I'm in charge of a voicebot, and I'm testing out the performance of GPT-3 for general open-conversation questions. I'd like to train the model on the "fixed" intent-response pairs we're currently using: this would probably end up performing better in terms of company voice and style.

I have ready a long JSON file of data extracted from our current conversational engine, which matches user input to intents and returns the specified response. I'd like to train a GPT-3 model on this data.

As of now, for some quick testing, I've set up my calls to the API just like they suggest. I have a "fixed" intro text in the form

<name> is <company>'s voicebot. he is kind and professional...
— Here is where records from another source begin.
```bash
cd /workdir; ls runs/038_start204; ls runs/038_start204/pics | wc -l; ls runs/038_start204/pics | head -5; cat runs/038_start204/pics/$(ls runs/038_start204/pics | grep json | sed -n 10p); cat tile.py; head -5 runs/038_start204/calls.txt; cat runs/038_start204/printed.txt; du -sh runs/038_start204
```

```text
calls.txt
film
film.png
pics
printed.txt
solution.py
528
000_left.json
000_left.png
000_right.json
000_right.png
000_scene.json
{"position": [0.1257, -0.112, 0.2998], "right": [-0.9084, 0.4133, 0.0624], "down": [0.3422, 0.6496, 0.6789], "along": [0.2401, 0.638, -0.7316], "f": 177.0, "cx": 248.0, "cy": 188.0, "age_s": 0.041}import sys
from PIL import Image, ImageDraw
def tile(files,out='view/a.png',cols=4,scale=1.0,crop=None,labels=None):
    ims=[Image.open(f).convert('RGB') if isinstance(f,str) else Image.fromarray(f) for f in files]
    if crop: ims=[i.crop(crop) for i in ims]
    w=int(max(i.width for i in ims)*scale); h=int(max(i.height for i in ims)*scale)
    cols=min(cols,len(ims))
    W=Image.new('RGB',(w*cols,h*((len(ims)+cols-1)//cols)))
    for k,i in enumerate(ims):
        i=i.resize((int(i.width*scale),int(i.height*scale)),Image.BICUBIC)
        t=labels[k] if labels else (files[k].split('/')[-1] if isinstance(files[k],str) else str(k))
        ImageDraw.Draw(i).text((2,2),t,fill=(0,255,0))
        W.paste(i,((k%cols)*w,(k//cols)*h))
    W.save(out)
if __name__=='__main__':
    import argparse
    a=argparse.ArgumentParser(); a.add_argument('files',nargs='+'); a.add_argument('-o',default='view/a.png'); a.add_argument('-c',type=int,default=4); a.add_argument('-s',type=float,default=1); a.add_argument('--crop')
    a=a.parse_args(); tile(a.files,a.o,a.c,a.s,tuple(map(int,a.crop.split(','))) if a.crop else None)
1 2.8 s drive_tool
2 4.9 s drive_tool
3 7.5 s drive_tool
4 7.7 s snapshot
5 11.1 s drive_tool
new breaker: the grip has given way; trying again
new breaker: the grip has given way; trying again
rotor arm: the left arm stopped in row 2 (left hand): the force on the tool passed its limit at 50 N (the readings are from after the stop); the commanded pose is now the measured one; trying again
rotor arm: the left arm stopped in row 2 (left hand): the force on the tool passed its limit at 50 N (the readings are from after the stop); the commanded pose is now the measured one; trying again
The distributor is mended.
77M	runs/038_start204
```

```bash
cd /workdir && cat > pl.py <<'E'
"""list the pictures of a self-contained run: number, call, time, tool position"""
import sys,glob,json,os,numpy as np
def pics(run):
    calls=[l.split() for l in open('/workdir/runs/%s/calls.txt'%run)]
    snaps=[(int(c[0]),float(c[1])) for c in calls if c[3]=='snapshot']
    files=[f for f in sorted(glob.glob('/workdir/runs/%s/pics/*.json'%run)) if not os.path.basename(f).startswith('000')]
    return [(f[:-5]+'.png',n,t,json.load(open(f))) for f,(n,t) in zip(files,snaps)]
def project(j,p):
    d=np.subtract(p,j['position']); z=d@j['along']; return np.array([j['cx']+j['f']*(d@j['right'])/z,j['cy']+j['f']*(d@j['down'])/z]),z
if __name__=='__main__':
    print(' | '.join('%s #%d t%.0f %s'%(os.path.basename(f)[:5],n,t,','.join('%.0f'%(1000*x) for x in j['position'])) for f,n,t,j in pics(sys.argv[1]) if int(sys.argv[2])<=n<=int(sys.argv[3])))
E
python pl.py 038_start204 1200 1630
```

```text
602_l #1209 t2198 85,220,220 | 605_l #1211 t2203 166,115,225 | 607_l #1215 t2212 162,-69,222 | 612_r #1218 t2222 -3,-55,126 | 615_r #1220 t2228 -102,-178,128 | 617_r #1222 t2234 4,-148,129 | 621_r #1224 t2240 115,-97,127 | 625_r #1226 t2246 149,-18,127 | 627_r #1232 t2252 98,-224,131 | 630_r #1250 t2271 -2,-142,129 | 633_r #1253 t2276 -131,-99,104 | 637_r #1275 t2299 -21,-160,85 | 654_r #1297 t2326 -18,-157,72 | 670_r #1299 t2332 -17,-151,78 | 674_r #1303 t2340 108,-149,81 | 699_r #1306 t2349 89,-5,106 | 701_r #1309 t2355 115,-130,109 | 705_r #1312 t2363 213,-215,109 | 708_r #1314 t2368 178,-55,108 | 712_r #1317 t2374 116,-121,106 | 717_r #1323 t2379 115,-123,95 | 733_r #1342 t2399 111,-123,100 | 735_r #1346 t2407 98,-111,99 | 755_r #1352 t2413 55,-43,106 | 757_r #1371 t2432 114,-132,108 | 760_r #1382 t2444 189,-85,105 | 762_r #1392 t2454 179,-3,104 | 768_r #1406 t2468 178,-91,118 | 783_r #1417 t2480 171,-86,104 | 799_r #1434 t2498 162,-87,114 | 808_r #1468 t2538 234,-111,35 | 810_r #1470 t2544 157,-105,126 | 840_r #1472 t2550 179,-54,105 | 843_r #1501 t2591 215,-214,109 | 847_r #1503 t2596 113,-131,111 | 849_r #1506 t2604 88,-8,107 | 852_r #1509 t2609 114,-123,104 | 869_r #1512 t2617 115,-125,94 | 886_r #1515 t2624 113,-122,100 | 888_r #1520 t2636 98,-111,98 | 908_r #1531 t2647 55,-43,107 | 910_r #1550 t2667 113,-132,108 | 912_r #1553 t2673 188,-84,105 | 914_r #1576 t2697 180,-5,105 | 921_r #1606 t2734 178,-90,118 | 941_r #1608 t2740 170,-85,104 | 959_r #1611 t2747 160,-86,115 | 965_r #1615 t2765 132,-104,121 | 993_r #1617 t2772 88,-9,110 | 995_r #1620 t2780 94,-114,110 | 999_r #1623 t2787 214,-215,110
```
This is a conversation between <name> and a customer:

which is pre-pended to each query, and then a small python class which keeps track of the context which starts with

User: <request the user provides>
Bot:

then with each turn the api's response is appended, this way I'm keeping track of what is said. After a few questions, the query or prompt string i'm sending looks like this:

<name> is <company>'s voicebot. he is kind and professional...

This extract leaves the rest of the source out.